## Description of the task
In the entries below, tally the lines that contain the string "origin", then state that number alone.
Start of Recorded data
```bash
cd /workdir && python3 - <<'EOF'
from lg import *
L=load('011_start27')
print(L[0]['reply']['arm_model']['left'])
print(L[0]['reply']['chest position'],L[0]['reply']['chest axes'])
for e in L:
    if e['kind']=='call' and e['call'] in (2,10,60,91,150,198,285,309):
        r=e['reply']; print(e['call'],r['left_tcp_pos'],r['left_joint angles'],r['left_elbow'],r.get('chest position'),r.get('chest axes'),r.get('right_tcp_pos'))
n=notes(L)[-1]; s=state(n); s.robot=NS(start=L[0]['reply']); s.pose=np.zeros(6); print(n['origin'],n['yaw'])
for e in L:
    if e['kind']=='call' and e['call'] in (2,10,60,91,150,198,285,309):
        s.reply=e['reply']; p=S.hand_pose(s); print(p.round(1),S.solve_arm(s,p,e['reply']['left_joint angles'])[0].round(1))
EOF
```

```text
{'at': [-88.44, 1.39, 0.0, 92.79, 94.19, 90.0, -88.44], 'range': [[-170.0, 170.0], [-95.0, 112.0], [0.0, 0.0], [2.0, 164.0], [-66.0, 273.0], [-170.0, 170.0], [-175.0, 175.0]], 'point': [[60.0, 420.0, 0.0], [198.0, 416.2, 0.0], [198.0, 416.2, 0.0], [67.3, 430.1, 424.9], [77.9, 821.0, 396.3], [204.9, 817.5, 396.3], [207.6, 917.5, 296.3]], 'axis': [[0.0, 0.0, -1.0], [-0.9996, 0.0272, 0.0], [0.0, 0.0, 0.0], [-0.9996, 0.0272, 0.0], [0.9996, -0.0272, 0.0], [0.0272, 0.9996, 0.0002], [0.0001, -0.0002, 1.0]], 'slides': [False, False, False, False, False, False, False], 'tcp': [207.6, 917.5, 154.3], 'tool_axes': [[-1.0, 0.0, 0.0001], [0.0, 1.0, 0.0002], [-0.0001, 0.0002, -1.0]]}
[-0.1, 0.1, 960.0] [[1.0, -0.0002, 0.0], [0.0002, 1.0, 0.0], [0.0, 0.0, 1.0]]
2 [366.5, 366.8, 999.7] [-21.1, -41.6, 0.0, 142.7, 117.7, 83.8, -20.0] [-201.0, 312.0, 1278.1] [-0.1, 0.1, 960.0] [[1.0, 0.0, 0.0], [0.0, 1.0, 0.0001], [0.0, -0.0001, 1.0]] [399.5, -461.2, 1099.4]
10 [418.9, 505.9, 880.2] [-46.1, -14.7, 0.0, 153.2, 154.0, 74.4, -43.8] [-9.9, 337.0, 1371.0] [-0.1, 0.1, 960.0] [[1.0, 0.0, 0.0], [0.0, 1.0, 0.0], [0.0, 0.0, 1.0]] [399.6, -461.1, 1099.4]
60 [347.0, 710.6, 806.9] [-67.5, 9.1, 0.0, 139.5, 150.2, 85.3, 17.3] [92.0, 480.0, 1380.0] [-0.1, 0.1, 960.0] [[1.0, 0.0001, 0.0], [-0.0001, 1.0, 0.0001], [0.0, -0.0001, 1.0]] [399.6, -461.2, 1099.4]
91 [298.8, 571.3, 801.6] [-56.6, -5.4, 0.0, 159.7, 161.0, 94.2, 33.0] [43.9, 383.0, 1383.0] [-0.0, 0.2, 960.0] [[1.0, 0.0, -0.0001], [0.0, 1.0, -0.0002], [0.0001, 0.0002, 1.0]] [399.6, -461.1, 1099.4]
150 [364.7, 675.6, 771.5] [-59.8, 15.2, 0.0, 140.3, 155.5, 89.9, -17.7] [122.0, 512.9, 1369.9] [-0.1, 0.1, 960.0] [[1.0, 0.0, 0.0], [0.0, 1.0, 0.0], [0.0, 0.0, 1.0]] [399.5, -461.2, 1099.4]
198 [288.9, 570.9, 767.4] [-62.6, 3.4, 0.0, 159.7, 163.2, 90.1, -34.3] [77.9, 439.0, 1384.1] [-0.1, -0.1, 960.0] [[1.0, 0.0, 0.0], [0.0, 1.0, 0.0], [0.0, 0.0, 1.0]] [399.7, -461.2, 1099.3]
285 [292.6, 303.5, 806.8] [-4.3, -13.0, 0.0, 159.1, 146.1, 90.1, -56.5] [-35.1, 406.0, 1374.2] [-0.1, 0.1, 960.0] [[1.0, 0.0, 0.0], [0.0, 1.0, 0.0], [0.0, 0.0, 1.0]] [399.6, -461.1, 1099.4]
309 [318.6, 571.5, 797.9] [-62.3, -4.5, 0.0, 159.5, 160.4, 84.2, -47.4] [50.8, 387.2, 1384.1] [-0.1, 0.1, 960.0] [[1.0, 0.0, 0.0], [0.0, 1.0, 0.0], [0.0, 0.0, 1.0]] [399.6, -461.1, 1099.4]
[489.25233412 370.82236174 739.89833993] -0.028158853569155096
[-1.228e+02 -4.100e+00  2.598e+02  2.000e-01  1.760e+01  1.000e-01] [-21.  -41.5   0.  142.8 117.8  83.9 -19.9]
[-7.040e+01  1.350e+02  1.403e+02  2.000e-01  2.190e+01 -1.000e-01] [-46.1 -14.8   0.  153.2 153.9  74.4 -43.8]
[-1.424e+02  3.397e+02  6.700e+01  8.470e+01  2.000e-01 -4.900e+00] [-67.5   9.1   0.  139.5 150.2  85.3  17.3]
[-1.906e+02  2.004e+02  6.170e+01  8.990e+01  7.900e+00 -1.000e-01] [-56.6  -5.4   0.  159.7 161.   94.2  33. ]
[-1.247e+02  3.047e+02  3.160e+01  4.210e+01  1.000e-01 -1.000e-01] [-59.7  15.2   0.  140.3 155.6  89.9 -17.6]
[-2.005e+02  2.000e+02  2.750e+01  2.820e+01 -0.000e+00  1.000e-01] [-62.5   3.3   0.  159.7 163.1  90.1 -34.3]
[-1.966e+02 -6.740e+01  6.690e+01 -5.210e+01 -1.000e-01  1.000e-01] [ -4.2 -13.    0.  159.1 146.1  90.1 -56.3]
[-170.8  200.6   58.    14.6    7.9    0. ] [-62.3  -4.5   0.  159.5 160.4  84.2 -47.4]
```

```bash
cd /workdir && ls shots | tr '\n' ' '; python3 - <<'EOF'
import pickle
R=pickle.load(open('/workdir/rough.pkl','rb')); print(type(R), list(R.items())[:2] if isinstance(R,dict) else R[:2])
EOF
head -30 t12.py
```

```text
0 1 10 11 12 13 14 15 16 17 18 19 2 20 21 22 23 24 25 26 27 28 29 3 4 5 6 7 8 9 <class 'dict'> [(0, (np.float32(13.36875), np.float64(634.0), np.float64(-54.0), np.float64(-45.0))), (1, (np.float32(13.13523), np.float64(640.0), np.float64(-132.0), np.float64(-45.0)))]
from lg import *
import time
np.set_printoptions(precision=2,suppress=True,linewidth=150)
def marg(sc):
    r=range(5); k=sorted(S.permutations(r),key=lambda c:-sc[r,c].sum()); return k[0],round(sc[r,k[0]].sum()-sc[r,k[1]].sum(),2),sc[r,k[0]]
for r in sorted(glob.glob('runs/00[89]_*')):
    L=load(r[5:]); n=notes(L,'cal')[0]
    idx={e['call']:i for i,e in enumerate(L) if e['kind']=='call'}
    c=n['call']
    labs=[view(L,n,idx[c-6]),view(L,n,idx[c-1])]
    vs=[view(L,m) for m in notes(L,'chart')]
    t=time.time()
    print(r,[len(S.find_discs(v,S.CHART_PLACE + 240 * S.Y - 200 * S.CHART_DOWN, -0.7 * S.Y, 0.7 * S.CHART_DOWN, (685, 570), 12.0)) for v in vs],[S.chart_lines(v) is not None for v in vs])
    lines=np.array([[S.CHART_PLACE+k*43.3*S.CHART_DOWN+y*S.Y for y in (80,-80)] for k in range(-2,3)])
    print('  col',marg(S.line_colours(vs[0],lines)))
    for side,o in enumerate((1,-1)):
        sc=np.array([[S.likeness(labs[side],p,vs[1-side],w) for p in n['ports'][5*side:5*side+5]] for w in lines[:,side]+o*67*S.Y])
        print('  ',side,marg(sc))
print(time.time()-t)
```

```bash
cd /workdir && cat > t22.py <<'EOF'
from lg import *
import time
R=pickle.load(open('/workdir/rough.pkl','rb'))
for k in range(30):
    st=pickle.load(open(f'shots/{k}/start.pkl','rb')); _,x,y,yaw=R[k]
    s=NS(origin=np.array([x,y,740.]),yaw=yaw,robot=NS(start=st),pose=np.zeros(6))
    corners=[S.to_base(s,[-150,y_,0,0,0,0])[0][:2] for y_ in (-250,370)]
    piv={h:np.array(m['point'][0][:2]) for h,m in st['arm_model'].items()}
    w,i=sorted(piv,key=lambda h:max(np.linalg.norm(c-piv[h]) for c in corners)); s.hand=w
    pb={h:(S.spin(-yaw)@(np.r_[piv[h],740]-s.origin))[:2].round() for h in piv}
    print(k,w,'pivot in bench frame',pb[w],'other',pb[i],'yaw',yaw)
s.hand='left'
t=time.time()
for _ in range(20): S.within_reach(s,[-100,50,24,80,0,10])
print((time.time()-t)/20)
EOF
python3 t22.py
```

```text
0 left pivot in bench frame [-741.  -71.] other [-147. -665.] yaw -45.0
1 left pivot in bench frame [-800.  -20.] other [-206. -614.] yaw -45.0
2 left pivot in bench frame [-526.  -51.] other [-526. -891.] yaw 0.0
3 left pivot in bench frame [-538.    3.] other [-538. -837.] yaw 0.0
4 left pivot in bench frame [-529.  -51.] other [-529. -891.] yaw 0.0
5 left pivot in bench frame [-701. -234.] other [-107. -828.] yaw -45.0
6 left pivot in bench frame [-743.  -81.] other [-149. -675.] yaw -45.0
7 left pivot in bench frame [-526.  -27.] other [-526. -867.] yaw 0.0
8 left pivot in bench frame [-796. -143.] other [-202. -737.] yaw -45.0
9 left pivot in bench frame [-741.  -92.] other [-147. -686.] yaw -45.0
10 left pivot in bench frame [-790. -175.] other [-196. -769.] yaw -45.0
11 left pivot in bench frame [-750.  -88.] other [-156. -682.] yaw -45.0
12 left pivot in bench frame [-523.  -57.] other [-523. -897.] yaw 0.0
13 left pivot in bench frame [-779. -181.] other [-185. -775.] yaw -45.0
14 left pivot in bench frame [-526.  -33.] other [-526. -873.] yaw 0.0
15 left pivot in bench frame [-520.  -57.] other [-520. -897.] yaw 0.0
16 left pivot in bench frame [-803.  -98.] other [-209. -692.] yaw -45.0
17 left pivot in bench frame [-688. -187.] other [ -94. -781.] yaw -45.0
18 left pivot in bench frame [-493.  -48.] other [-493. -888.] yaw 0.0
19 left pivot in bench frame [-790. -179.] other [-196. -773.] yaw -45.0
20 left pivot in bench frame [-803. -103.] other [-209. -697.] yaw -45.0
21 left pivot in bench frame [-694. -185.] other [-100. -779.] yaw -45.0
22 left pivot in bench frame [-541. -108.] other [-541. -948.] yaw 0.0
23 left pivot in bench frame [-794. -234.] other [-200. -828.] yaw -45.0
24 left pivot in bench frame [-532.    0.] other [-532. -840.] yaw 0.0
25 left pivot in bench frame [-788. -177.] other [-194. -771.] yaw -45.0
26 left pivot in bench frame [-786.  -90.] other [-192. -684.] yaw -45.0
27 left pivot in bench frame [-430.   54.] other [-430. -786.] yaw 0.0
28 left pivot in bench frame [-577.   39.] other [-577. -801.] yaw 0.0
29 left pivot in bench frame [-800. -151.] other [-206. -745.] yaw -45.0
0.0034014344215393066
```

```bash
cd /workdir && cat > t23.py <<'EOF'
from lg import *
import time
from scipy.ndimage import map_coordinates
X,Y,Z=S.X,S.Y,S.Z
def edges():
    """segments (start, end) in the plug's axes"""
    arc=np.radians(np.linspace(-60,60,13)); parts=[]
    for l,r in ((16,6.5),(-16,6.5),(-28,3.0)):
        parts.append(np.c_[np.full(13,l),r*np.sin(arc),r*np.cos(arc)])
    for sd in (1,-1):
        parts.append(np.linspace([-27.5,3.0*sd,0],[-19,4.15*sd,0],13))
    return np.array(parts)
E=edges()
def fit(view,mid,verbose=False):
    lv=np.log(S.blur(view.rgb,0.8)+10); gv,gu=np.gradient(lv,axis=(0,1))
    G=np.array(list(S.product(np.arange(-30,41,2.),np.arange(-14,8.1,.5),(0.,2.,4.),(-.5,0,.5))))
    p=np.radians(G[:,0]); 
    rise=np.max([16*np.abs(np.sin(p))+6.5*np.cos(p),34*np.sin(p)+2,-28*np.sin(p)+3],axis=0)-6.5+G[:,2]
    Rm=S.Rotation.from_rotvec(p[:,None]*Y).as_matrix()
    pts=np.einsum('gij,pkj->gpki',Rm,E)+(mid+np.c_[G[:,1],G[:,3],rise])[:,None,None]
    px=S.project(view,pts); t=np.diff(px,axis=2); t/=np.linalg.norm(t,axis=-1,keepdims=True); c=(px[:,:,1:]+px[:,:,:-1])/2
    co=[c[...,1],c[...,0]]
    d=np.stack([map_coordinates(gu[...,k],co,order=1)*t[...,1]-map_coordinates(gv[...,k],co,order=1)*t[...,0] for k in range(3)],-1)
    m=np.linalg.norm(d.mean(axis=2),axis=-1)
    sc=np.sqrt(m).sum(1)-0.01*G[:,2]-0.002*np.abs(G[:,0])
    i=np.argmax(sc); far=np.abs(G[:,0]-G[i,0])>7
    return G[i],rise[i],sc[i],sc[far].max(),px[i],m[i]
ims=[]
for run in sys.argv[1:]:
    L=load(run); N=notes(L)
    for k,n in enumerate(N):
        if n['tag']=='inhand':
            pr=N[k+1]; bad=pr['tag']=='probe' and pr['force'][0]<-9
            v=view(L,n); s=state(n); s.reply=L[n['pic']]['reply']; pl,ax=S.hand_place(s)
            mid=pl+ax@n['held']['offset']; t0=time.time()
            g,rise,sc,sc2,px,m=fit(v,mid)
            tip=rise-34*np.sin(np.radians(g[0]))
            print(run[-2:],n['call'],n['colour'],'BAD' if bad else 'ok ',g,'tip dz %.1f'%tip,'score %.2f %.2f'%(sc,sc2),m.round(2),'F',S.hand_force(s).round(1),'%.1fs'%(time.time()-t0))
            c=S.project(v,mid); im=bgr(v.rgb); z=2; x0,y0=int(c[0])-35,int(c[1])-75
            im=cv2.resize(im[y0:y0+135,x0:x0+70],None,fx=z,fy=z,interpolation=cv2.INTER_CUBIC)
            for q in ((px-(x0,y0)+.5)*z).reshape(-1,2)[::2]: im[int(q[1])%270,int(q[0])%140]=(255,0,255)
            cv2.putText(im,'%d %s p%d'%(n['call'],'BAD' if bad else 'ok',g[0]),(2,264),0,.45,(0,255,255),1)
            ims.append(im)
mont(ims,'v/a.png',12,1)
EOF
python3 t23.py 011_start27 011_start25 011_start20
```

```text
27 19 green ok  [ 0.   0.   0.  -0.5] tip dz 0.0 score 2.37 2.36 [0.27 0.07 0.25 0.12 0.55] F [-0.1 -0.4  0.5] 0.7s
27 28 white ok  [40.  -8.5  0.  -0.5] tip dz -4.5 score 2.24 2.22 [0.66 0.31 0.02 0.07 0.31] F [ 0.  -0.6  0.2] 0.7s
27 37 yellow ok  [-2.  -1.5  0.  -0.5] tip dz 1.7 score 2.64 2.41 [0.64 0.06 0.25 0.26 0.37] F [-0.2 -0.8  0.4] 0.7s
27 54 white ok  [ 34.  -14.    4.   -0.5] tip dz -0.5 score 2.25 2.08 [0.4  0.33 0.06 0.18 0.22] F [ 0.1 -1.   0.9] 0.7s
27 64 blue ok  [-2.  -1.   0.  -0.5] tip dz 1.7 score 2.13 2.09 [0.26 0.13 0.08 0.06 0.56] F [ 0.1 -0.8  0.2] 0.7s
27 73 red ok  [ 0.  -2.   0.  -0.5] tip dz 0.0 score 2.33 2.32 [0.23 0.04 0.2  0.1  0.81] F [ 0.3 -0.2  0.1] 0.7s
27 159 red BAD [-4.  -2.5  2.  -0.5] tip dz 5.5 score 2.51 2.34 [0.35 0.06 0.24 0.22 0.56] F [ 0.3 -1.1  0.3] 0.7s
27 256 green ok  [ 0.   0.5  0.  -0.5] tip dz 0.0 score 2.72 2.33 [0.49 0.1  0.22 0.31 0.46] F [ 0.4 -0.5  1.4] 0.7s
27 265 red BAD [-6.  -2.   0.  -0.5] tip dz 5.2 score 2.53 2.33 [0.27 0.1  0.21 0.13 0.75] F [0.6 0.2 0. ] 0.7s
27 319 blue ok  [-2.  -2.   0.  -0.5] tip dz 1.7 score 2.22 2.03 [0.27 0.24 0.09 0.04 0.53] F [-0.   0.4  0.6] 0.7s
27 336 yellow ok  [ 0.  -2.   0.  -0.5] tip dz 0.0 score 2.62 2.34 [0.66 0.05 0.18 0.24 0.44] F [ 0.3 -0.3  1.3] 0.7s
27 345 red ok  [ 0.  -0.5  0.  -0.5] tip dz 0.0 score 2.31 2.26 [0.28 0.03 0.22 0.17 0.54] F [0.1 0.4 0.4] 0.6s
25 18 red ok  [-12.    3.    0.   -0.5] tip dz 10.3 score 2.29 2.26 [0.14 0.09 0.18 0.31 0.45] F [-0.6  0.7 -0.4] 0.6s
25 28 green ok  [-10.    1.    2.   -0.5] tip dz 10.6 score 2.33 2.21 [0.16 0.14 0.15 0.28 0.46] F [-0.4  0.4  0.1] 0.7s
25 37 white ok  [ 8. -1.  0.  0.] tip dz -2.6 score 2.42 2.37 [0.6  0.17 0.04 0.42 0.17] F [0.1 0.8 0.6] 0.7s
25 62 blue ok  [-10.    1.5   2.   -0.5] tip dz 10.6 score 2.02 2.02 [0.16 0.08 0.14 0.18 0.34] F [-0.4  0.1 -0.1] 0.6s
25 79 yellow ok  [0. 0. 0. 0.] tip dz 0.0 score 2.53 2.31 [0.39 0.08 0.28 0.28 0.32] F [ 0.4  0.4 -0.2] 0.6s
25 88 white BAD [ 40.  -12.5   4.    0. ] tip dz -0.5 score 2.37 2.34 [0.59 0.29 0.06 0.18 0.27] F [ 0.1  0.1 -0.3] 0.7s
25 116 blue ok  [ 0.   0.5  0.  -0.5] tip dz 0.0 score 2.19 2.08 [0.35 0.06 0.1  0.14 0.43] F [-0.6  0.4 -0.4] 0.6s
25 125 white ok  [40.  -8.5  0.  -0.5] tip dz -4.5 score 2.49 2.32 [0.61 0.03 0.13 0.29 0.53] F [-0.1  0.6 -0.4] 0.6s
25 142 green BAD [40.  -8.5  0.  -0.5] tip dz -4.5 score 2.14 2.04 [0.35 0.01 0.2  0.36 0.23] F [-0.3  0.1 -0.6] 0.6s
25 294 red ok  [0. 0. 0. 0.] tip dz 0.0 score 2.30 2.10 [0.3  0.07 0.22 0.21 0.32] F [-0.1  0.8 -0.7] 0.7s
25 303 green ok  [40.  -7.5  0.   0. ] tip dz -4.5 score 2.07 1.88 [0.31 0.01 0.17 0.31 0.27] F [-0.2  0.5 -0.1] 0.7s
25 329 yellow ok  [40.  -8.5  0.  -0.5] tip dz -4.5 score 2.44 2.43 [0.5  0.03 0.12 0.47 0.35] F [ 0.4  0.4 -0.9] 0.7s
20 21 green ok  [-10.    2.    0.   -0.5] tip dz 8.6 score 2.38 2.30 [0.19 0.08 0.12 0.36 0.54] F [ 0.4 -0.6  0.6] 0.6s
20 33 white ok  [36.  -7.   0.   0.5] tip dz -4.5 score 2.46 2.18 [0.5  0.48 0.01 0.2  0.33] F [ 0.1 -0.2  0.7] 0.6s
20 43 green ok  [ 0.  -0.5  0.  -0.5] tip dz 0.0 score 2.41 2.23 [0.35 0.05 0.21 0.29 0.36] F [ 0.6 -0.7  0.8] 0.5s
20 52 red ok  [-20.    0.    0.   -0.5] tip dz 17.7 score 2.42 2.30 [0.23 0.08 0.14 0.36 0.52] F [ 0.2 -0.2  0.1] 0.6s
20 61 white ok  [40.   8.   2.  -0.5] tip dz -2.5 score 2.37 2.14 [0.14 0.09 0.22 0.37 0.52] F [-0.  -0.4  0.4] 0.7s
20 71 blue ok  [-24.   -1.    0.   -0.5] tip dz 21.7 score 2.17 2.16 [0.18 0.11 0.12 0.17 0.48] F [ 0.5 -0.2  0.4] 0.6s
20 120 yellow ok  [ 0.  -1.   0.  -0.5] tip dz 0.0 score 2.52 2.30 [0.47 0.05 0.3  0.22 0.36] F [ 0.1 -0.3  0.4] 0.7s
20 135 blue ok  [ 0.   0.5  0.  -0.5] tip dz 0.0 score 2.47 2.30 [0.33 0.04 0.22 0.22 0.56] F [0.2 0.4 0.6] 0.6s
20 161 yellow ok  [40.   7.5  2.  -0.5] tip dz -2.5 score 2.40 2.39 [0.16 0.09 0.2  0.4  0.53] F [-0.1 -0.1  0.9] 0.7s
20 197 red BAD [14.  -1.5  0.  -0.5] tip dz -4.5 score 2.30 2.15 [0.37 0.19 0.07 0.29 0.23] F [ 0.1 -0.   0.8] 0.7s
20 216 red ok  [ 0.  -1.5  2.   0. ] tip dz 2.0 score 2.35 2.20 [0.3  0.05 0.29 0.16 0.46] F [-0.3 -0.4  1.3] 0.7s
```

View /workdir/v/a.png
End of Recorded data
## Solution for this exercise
3